Den einzigen, der hier im äußersten Südwesten das brasilianische Riesenreich bewacht, muss ich wecken. Es ist kurz nach acht und er ist in der Sonne sitzend eingenickt. Er kann offenbar nichts für mich tun, außer mich an die Grenzstation am brasilianisch-argentinischen Grenzübergang in Uruguaiana, 75 Kilometer weiter nördlich am Rio Uruguay zu verweisen.
Solange kann ich ohne Einreisestempel durch Brasilien radeln.
Da ich so brasilianische Ein- und Ausreise an einer Station abwickeln kann, entscheide ich mich dafür, dort schon wieder Brasilien Richtung Argentinien zu verlassen und nicht erst 200 Kilometer weiter nördlich bei São Borja. Es soll also ein Dreiländertag werden: vom Land des ersten über das Land des Rekord- zum aktuellen Weltmeister. Und mit Brasilien habe ich nun auch alle Länder beradelt, die jemals Weltmeister wurden.
Der Grenzort Barra do Quaraí ist sehr überschaubar. Gut, dass ich nicht noch gestern Abend über die Grenze geradelt bin. Der Verkehr auf der nicht übermäßig gut asphaltierten flachen Landstraße tendiert gegen Null. Ich kann freihändig fahren, was meine Handgelenke weiter entlastet. Auf der Strecke schalte ich ein einziges Mal. Die Felder werden intensiver bewässert als in Uruguay. Unerwartet braust ein uralter Feuerwehrwagen vorbei: Bomberos. Ein paar Kilometer weiter sehe ich ihn wieder. Ein Auto liegt ausgebrannt im Straßengraben. Rund herum war eine größere Fläche in Brand geraten und ist weitgehend gelöscht. Zwei kleine Motorflieger von einer Flugschule setzen ständig auf und heben wieder ab. Dann sind wieder nur die Vögel und mein Tretwerk zu hören.

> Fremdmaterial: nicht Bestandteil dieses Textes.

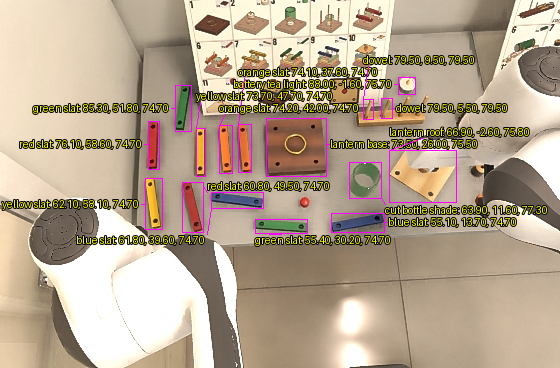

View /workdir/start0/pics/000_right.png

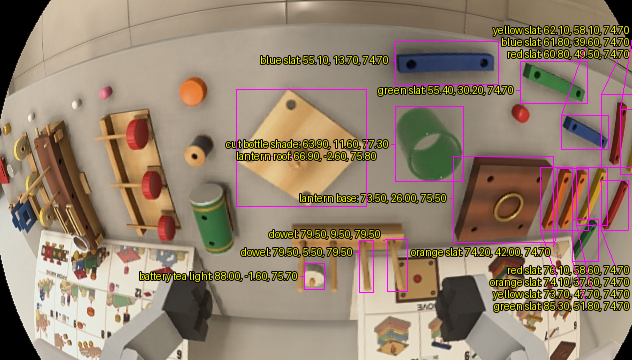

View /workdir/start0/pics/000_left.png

In Uruguaiana mache ich eine Pause auf dem Praça Barão do Rio Branco vor der Kathedrale Sant’Ana.
Ich unterhalte mich mit einem älteren Mann in Bayern-Trikot. Er klagt über einen Meniskusschaden im rechten Knie und bedauert, dass Pelé vor kurzem gestorben ist: "Pelé morreu". Ihm bleibt ein weiterer Schluck Dosenbier.
Ich radle zur Grenzbrücke. Zäune verbarrikadieren den direkten Weg. Ich sehe schon den Stau auf der Brücke und muss aber noch einen Schlenker machen um dazuzustoßen. Was für ein Gegensatz zur Beschaulichkeit am Grenzübergang bei Barra do Quaraí. Es scheint als wolle ganz Brasilien gerade heute über diesen Grenzübergang nach Argentinien. Eine schier endlose Menschenmenge schlängelt sich auf das Abfertigungsgebäude zu. Ich stelle Passanten ein paar polyglotte selffulfilling Fragen, um daran glauben zu können, ich bräuchte mich hier nicht anzustellen und könnte mich bei den Fahrzeugen einreihen. So bin ich ruckzuck auf der Brücke samt der Ungewissheit, ob die argentinischen Grenzer irgendein Interesse an brasilianischen Ein- und/oder Ausreisestempeln haben. Beides fehlt mir ja.
Ich kehre schließlich doch um, um kein Risiko einzugehen und stoße so aber auf die Schlange im Moment des Eintritts in das Abfertigungsgebäude. Die Menschen scannen mit ihren Handys wie wild QR-Codes um sich irgendwie zu registrieren. Hier will ich weder mit noch ohne Rad samt Gepäck rein. Ein paar halboffiziell Aussehende geben dem ein oder anderen Antworten. Alles was sie ausweist ist ein schwarzes T-Shirt auf dem 'Policia Federal' steht. Einer dieser Menschen spricht sogar ein bisschen Englisch. Ich erwähne kurz meine Reiseroute und schon ist er weg mit meinem Reisepass. Im größten Tohuwabohu, das man sich an einem offiziellen internationalen Grenzübergang so vorstellen kann. Sollte mein Pass nie mehr auftauchen, wären meine weiteren Reisepläne akut gefährdet. Er taucht wieder auf mit meinem Pass und hat irgendeinen Stempel mit heutigem Datum ergattert. Er meint, das sei egal ob Ein- oder Ausreisestempel, quasi ein Allzweckstempel.
Zwischen Autos und Lastwagen kämpfe ich mich über die Brücke. Die verwaiste Bahnstrecke am Rand könnte man leicht zu einem Fußgängerweg umgestalten. Oder Radweg. Stattdessen weiche ich oft auf den keinen Meter breiten bestehenden Fußweg aus.